Lorsqu'une pratique de jeu devient difficile à contrôler, l'interdiction volontaire de jeux est un dispositif officiel permettant de se protéger en limitant l'accès à plusieurs formes de jeux d'argent.
1. Qu'est-ce que l'interdiction volontaire de jeux ?
C'est une démarche personnelle permettant à un joueur de demander son inscription au fichier des personnes interdites de jeux afin de restreindre son accès aux offres concernées.
2. À qui s'adresse-t-elle ?
À une personne qui souhaite se protéger de sa propre pratique de jeu. La démarche est volontaire et ne nécessite pas de démontrer une addiction.
3. Combien de temps dure-t-elle ?
L'interdiction volontaire est prononcée pour une durée minimale de trois ans. Elle ne peut pas être levée pendant cette période minimale.
4. Que se passe-t-il après trois ans ?
La levée n'est pas automatique : la personne doit demander sa radiation selon la procédure officielle si elle souhaite mettre fin à l'interdiction.

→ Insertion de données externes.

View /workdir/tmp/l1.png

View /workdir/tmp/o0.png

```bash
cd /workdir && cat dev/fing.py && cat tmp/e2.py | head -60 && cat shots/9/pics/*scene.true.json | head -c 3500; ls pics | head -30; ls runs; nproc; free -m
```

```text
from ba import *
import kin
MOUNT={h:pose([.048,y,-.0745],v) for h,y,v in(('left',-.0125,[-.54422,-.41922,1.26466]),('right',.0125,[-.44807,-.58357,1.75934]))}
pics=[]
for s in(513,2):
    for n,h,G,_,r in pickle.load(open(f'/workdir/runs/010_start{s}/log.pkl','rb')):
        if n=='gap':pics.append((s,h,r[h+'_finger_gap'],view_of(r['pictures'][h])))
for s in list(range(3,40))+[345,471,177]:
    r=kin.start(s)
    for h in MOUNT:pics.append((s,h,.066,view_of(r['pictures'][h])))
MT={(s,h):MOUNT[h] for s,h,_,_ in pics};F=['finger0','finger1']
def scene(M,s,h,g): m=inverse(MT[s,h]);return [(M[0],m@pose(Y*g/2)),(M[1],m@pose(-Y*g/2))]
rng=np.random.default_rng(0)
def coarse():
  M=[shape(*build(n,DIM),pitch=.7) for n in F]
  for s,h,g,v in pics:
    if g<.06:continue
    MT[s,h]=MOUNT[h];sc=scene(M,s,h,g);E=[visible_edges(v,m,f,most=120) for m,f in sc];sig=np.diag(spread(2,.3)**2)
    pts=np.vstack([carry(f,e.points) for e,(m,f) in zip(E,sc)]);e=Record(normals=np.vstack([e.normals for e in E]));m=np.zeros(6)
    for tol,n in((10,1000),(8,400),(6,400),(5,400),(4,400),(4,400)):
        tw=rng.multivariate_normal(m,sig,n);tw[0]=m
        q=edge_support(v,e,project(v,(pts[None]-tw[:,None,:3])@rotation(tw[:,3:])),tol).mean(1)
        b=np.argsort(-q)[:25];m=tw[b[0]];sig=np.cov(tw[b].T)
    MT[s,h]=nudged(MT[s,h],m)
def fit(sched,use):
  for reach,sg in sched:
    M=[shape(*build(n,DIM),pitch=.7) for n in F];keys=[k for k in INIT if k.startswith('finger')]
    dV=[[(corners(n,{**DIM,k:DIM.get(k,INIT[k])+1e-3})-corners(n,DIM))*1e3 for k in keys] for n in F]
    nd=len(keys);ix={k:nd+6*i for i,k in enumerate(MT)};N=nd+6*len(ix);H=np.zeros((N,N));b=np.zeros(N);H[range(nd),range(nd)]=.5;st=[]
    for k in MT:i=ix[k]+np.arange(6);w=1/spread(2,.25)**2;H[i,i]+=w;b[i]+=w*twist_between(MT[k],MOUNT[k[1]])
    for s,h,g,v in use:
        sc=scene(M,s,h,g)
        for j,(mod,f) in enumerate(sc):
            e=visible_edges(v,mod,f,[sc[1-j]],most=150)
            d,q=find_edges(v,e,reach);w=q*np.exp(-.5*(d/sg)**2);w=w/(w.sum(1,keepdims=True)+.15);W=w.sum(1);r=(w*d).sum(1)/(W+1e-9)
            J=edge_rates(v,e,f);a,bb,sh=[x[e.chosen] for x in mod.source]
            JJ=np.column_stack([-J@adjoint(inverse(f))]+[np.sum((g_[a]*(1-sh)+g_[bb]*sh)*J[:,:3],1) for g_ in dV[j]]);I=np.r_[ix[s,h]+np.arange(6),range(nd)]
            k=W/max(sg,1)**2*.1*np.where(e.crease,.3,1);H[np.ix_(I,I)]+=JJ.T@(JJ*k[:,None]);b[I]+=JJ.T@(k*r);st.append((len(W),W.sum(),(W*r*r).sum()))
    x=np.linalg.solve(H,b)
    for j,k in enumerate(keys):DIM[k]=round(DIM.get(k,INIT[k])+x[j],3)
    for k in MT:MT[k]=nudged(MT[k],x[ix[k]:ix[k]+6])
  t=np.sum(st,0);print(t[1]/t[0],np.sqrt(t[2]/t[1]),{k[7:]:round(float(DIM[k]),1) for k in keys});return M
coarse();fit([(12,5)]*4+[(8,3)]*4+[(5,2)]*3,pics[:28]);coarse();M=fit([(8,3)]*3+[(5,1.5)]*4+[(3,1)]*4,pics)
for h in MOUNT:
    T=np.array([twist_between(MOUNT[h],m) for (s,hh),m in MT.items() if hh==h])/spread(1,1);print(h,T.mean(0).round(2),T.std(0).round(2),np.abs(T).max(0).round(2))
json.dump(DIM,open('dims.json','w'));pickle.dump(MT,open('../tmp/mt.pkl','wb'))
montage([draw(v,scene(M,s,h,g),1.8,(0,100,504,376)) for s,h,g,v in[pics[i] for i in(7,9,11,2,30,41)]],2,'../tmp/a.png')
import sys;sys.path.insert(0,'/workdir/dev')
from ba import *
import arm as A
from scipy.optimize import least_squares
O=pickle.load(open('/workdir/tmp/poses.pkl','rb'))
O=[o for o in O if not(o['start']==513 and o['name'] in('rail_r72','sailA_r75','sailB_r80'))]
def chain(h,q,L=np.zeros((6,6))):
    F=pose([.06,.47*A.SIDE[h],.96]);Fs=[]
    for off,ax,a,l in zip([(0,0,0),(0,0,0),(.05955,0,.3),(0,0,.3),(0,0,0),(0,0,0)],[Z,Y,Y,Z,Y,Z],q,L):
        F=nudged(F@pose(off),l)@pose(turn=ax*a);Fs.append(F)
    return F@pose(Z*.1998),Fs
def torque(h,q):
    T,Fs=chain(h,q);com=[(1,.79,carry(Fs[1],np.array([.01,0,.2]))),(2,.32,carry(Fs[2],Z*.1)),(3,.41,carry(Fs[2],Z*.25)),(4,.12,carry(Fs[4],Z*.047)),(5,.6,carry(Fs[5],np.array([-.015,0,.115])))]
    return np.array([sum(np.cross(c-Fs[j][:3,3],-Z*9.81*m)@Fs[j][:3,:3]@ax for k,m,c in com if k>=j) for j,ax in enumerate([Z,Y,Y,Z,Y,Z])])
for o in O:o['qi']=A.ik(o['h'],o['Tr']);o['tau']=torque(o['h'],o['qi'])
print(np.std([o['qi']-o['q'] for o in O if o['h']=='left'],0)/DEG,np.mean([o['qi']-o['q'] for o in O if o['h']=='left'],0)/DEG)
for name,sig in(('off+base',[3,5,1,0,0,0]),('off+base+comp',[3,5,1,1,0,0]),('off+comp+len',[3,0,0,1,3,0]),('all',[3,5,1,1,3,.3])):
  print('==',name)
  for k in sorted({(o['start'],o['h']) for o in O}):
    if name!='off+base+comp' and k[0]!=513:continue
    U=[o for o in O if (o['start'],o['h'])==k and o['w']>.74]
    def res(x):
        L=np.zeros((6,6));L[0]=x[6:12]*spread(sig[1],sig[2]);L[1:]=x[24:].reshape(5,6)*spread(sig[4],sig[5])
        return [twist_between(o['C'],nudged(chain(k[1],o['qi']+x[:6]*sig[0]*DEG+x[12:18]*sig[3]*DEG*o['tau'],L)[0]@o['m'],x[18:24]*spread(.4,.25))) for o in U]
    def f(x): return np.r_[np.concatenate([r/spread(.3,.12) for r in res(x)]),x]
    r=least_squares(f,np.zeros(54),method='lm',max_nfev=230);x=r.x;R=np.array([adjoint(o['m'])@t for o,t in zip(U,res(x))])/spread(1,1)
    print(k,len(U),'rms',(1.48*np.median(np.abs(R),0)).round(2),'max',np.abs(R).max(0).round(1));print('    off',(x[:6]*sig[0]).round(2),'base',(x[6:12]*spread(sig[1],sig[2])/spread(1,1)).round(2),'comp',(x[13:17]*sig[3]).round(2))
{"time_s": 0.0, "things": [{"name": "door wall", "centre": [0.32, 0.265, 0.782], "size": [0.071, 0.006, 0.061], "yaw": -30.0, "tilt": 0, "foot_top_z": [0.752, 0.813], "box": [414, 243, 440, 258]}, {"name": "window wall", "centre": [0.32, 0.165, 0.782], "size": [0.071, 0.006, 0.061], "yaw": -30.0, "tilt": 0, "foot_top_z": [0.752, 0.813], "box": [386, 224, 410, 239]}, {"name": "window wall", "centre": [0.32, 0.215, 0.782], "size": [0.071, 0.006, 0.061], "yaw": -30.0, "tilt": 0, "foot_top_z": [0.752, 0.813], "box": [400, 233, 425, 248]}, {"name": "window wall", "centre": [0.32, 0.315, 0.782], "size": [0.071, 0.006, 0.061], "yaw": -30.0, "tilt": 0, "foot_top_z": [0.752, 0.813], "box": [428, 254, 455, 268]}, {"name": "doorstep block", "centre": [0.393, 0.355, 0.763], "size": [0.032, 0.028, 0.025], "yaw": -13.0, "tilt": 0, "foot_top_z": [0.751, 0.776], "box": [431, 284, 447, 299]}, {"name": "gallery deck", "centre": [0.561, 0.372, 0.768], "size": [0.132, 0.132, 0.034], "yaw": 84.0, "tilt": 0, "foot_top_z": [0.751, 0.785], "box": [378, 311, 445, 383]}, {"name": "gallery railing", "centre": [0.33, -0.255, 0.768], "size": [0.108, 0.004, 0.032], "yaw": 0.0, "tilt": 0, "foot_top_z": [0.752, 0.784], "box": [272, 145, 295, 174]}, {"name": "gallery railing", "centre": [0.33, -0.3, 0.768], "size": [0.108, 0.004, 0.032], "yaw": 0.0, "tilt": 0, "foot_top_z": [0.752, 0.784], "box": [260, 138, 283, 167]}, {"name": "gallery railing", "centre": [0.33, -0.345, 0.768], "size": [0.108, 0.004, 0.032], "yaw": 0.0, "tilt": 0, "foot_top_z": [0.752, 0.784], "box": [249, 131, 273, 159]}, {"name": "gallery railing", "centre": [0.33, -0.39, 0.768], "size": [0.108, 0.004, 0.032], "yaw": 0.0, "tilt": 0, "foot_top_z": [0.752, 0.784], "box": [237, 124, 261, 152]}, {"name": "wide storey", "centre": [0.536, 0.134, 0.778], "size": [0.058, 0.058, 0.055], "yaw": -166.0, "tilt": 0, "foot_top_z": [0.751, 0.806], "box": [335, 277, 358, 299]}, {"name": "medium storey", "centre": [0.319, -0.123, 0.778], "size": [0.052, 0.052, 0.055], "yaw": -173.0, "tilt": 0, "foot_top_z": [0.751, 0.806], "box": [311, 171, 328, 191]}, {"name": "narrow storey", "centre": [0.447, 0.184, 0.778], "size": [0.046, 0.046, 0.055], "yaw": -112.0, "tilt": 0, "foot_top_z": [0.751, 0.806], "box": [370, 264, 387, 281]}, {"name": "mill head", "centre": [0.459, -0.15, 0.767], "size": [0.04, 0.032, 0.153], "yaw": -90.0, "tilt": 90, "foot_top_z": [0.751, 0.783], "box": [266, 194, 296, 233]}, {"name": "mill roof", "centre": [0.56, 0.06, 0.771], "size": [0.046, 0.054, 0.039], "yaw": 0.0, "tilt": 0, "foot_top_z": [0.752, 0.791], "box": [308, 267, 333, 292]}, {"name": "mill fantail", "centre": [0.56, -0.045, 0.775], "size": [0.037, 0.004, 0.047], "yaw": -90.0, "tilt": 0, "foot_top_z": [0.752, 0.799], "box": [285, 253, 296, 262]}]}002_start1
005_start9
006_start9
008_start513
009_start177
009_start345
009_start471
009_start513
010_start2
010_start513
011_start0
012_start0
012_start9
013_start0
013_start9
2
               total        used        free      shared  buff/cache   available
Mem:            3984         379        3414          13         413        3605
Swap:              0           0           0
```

5. Quels lieux et jeux sont concernés ?
Le dispositif concerne notamment l'accès aux casinos et clubs de jeux, ainsi que les comptes de jeu auprès des opérateurs en ligne légalement agréés, selon le périmètre défini par la réglementation.
6. Cela bloque-t-il tous les jeux d'argent sans exception ?
Non. Le périmètre du dispositif n'est pas identique pour tous les canaux de distribution. Il faut consulter l'ANJ pour connaître précisément les effets actuels de l'inscription.
7. Comment faire la demande ?
La démarche se réalise auprès de l'Autorité nationale des jeux selon la procédure officielle proposée par l'ANJ, notamment en ligne.
8. Est-ce confidentiel ?
Il s'agit d'un dispositif administratif de protection. Les données sont utilisées dans le cadre nécessaire à l'application de l'interdiction.
9. Peut-on demander l'interdiction pour quelqu'un d'autre ?
L'interdiction volontaire repose sur la démarche de la personne concernée. Un proche inquiet peut en revanche encourager une demande d'aide et orienter vers les services spécialisés.
10. Pourquoi trois ans minimum ?
La durée longue empêche une levée impulsive quelques jours ou semaines après la demande et donne au dispositif une véritable fonction de protection.
11. Est-ce une punition ?
Non. C'est un outil de prévention et de protection choisi par le joueur.
12. Faut-il attendre une situation grave ?
Non. Une personne peut agir dès qu'elle constate qu'elle perd le contrôle du temps ou de l'argent consacré au jeu.
13. Quels signes peuvent inciter à agir ?
Penser constamment au jeu, tenter de récupérer ses pertes, emprunter pour jouer, cacher sa pratique, dépasser régulièrement son budget ou ne plus parvenir à s'arrêter sont des signaux importants.
14. L'interdiction remplace-t-elle un accompagnement ?
Pas nécessairement. Elle peut être complétée par un accompagnement spécialisé, notamment via Joueurs Info Service ou un professionnel de santé.
15. Que faire en attendant la mise en place ?
Réduire l'accès à l'argent destiné au jeu, supprimer les applications concernées, utiliser les outils de limitation disponibles et parler de la situation à une personne de confiance peuvent compléter la démarche.
16. Où trouver la procédure exacte ?
Sur le site officiel de l'ANJ, qui présente la procédure actualisée et les modalités d'inscription ou de demande de levée après la durée minimale.
17. Le résumé

L'interdiction volontaire est une mesure de protection d'au moins trois ans. Elle est adaptée lorsqu'une personne veut créer une barrière forte entre elle et certaines offres de jeu.
18. À retenir
Demander une interdiction volontaire n'oblige pas à attendre que les difficultés deviennent extrêmes. C'est précisément un outil conçu pour reprendre de la distance avec le jeu.